How to determine if the button is pressed or not in L4 Dope?

Norman Feske nf2 at inf.tu-dresden.de
Thu Jun 26 12:46:50 CEST 2008


Hi Lynette,

> Thanks for your advice. I already read dope-users-guide.txt and vscrtest.c
> and use button event. The application uses ffmpeg to watch video in L4 dope.
> 
> 
> Right now, I am writing the pause function but there is a button problem
> occurred. The sequence is that user presses play button and a new window pop
> out with video and two buttons (pause, exit) in it. When the video is shown,
> the pause or exit button event doesn't work until the video finished.
> Because I use while loop to read the video frame after set up the window,
> the button event have to wait for the while loop finished.
> 
> I have tried using thread to synchronize the event but I failed.

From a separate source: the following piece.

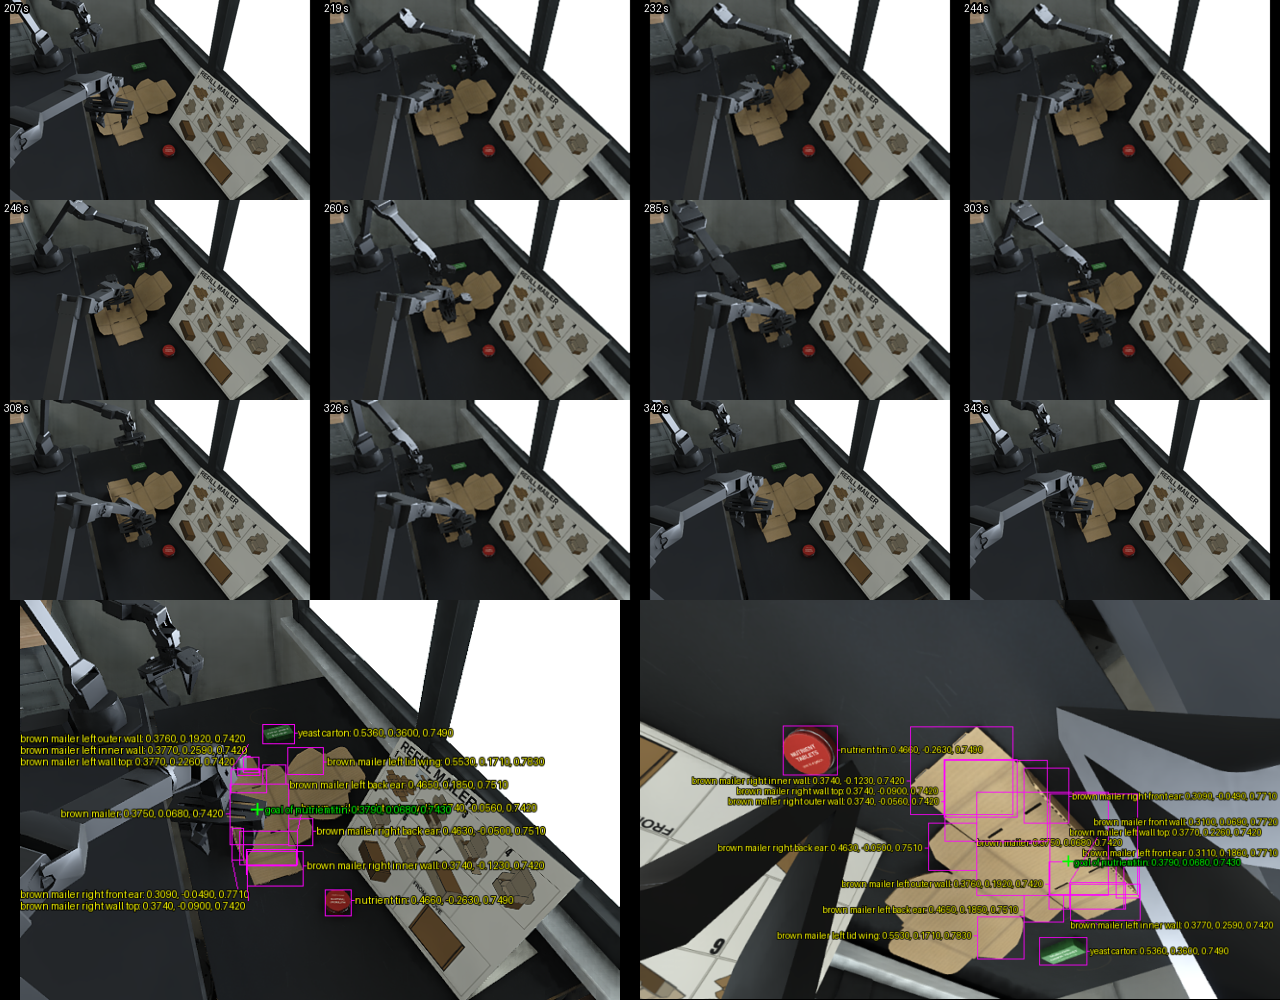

Now, I try
> to find out the way to  determine if the button is pressed or not and put
> the if conditional within while loop. Or maybe I was wrong. Does anyone know
> how to solve it? Thanks.

Thank you for this more detailed description. Now I see the problem.
Generally, as you guessed right, you can request the state of a button
by using the 'dope_req' function. For example, to request the state of
your pause button, you may do the following:

  char buf[8];
  dope_req(app_id, buf, sizeof(buf), "pause.state");

The result is either the ascii string "0" (button not pressed) or "1"
(button is pressed). However, as you have noticed, DOpE never returns
the "1". The reason is that DOpE only lets the user press a button
after the application associated an event handler for the button via
the 'dope_bind' function. So the button is not press-able (the button
does not change its visual state when you click on it anyway). So we
have to tell DOpE somehow that we want the button to be press-able.
To achive this, you can just call the bind-method of the button widget
and leave the bind-argument string empty:

  dope_cmd(app_id, "pause.bind(\"commit\", \"\")");

BTW, this mechanism is also internally used by 'dope_bind',
which specifies the information about the callback function
as bind argument.

Now we have signaled interest in commit events for the pause button
and DOpE will give the proper visual feedback on mouse clicks
and it will return a "1" when you request the "state" attribute.

As a reference, I have used the following code for testing:

In the main function:

  dope_cmd(app_id, "pause = new Button(-text Pause)");
  dope_cmd(app_id, "mg.place(pause, -column 1 -row 101)");
  dope_cmd(app_id, "pause.bind(\"commit\", \"\")");

  dope_cmd(app_id, "spin = new Button(-text Spin)");
  dope_cmd(app_id, "mg.place(spin, -column 1 -row 100)");
  dope_bind(app_id, "spin", "commit", spin_callback, (void *)0);

The callback function for the spin button:

  static void spin_callback(dope_event *e, void *arg) {
    char buf[8];
    while (1) {
      dope_req(app_id, buf, sizeof(buf), "pause.state");
      printf("%s\n", buf);
    }
  }

You mentioned that you already tried using a separate worker
thread for decoding the video. I think this solution would
be more elegant than performing long-taking computations
from within an event callback function. Generally, a callback
function should only trigger a state change of the application
and immediately return. It should never perform long-taking
operations or even implement a custom event loop ;-)
For the clarity of your application, it may be worthwhile for
you to try again your worker-thread idea.